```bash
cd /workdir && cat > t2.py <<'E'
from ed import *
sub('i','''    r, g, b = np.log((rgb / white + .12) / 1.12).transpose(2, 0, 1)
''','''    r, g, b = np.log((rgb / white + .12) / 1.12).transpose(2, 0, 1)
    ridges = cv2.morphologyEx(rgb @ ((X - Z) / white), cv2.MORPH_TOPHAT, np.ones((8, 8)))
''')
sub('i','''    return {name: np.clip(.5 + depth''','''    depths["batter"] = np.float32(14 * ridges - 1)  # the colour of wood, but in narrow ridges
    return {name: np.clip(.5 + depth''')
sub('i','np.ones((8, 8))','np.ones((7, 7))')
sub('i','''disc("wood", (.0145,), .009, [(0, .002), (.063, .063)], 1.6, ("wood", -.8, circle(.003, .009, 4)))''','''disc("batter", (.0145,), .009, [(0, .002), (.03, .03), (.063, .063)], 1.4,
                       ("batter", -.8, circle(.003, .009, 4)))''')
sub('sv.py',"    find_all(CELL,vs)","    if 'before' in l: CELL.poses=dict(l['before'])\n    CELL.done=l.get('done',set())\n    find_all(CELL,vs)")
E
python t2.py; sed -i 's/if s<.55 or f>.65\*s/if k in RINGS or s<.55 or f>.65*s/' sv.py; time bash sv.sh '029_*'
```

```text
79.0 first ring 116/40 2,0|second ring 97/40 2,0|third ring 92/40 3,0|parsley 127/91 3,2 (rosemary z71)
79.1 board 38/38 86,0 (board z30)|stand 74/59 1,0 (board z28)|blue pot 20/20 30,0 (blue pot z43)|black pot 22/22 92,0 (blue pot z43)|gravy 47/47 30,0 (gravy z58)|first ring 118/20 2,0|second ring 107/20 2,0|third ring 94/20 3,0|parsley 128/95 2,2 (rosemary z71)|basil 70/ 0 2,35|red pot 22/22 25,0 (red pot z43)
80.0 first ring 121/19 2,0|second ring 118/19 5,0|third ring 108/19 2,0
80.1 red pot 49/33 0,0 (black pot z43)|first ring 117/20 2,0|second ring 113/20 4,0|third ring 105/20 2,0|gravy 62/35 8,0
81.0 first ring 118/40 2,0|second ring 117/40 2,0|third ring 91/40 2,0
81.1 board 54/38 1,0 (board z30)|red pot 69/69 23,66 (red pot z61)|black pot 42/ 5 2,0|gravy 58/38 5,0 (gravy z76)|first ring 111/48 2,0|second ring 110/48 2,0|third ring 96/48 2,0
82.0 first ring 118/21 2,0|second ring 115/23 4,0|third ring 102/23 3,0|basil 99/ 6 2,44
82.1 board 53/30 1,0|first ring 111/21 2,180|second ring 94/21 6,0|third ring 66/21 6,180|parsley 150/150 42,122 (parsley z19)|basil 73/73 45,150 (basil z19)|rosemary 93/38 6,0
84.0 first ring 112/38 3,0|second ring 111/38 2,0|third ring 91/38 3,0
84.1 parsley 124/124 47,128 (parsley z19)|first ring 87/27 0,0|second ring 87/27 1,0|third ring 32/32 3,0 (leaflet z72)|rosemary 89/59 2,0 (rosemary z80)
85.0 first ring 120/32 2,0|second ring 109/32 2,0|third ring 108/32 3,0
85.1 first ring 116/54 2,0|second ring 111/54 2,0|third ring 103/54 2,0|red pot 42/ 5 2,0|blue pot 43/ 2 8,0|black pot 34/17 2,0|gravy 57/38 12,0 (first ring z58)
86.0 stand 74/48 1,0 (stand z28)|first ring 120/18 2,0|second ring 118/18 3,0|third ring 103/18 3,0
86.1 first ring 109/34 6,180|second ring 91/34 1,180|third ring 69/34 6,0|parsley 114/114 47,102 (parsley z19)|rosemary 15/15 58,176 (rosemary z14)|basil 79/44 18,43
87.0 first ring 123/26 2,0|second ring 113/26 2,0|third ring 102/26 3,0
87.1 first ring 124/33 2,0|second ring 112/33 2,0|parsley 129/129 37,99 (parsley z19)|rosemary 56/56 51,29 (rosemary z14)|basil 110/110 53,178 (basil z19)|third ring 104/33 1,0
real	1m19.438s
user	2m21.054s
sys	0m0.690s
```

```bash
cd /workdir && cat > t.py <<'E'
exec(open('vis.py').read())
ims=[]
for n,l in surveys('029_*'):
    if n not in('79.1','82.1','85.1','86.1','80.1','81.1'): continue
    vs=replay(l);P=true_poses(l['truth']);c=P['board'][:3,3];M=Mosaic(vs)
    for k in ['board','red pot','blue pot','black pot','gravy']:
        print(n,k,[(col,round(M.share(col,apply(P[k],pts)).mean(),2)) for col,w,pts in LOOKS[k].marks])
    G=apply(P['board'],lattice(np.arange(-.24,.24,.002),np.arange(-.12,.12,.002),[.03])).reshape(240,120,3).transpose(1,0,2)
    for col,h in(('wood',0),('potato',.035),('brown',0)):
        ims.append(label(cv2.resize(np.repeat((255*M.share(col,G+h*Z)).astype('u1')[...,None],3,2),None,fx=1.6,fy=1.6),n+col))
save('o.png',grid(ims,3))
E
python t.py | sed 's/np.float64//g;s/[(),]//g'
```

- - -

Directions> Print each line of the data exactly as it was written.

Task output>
```bash
cd /workdir && cat > t2.py <<'E'
from ed import *
sub('i','''    r, g, b = np.log((rgb / white + .12) / 1.12).transpose(2, 0, 1)
''','''    r, g, b = np.log((rgb / white + .12) / 1.12).transpose(2, 0, 1)
    ridges = cv2.morphologyEx(rgb @ ((X - Z) / white), cv2.MORPH_TOPHAT, np.ones((8, 8)))
''')
sub('i','''    return {name: np.clip(.5 + depth''','''    depths["batter"] = np.float32(14 * ridges - 1)  # the colour of wood, but in narrow ridges
    return {name: np.clip(.5 + depth''')
sub('i','np.ones((8, 8))','np.ones((7, 7))')
sub('i','''disc("wood", (.0145,), .009, [(0, .002), (.063, .063)], 1.6, ("wood", -.8, circle(.003, .009, 4)))''','''disc("batter", (.0145,), .009, [(0, .002), (.03, .03), (.063, .063)], 1.4,
                       ("batter", -.8, circle(.003, .009, 4)))''')
sub('sv.py',"    find_all(CELL,vs)","    if 'before' in l: CELL.poses=dict(l['before'])\n    CELL.done=l.get('done',set())\n    find_all(CELL,vs)")
E
python t2.py; sed -i 's/if s<.55 or f>.65\*s/if k in RINGS or s<.55 or f>.65*s/' sv.py; time bash sv.sh '029_*'
```

```text
79.0 first ring 116/40 2,0|second ring 97/40 2,0|third ring 92/40 3,0|parsley 127/91 3,2 (rosemary z71)
79.1 board 38/38 86,0 (board z30)|stand 74/59 1,0 (board z28)|blue pot 20/20 30,0 (blue pot z43)|black pot 22/22 92,0 (blue pot z43)|gravy 47/47 30,0 (gravy z58)|first ring 118/20 2,0|second ring 107/20 2,0|third ring 94/20 3,0|parsley 128/95 2,2 (rosemary z71)|basil 70/ 0 2,35|red pot 22/22 25,0 (red pot z43)
80.0 first ring 121/19 2,0|second ring 118/19 5,0|third ring 108/19 2,0
80.1 red pot 49/33 0,0 (black pot z43)|first ring 117/20 2,0|second ring 113/20 4,0|third ring 105/20 2,0|gravy 62/35 8,0
81.0 first ring 118/40 2,0|second ring 117/40 2,0|third ring 91/40 2,0
81.1 board 54/38 1,0 (board z30)|red pot 69/69 23,66 (red pot z61)|black pot 42/ 5 2,0|gravy 58/38 5,0 (gravy z76)|first ring 111/48 2,0|second ring 110/48 2,0|third ring 96/48 2,0
82.0 first ring 118/21 2,0|second ring 115/23 4,0|third ring 102/23 3,0|basil 99/ 6 2,44
82.1 board 53/30 1,0|first ring 111/21 2,180|second ring 94/21 6,0|third ring 66/21 6,180|parsley 150/150 42,122 (parsley z19)|basil 73/73 45,150 (basil z19)|rosemary 93/38 6,0
84.0 first ring 112/38 3,0|second ring 111/38 2,0|third ring 91/38 3,0
84.1 parsley 124/124 47,128 (parsley z19)|first ring 87/27 0,0|second ring 87/27 1,0|third ring 32/32 3,0 (leaflet z72)|rosemary 89/59 2,0 (rosemary z80)
85.0 first ring 120/32 2,0|second ring 109/32 2,0|third ring 108/32 3,0
85.1 first ring 116/54 2,0|second ring 111/54 2,0|third ring 103/54 2,0|red pot 42/ 5 2,0|blue pot 43/ 2 8,0|black pot 34/17 2,0|gravy 57/38 12,0 (first ring z58)
86.0 stand 74/48 1,0 (stand z28)|first ring 120/18 2,0|second ring 118/18 3,0|third ring 103/18 3,0
86.1 first ring 109/34 6,180|second ring 91/34 1,180|third ring 69/34 6,0|parsley 114/114 47,102 (parsley z19)|rosemary 15/15 58,176 (rosemary z14)|basil 79/44 18,43
87.0 first ring 123/26 2,0|second ring 113/26 2,0|third ring 102/26 3,0
87.1 first ring 124/33 2,0|second ring 112/33 2,0|parsley 129/129 37,99 (parsley z19)|rosemary 56/56 51,29 (rosemary z14)|basil 110/110 53,178 (basil z19)|third ring 104/33 1,0
real	1m19.438s
user	2m21.054s
sys	0m0.690s
```

```bash
cd /workdir && cat > t.py <<'E'
exec(open('vis.py').read())
ims=[]
for n,l in surveys('029_*'):
    if n not in('79.1','82.1','85.1','86.1','80.1','81.1'): continue
    vs=replay(l);P=true_poses(l['truth']);c=P['board'][:3,3];M=Mosaic(vs)
    for k in ['board','red pot','blue pot','black pot','gravy']:
        print(n,k,[(col,round(M.share(col,apply(P[k],pts)).mean(),2)) for col,w,pts in LOOKS[k].marks])
    G=apply(P['board'],lattice(np.arange(-.24,.24,.002),np.arange(-.12,.12,.002),[.03])).reshape(240,120,3).transpose(1,0,2)
    for col,h in(('wood',0),('potato',.035),('brown',0)):
        ims.append(label(cv2.resize(np.repeat((255*M.share(col,G+h*Z)).astype('u1')[...,None],3,2),None,fx=1.6,fy=1.6),n+col))
save('o.png',grid(ims,3))
E
python t.py | sed 's/np.float64//g;s/[(),]//g'
```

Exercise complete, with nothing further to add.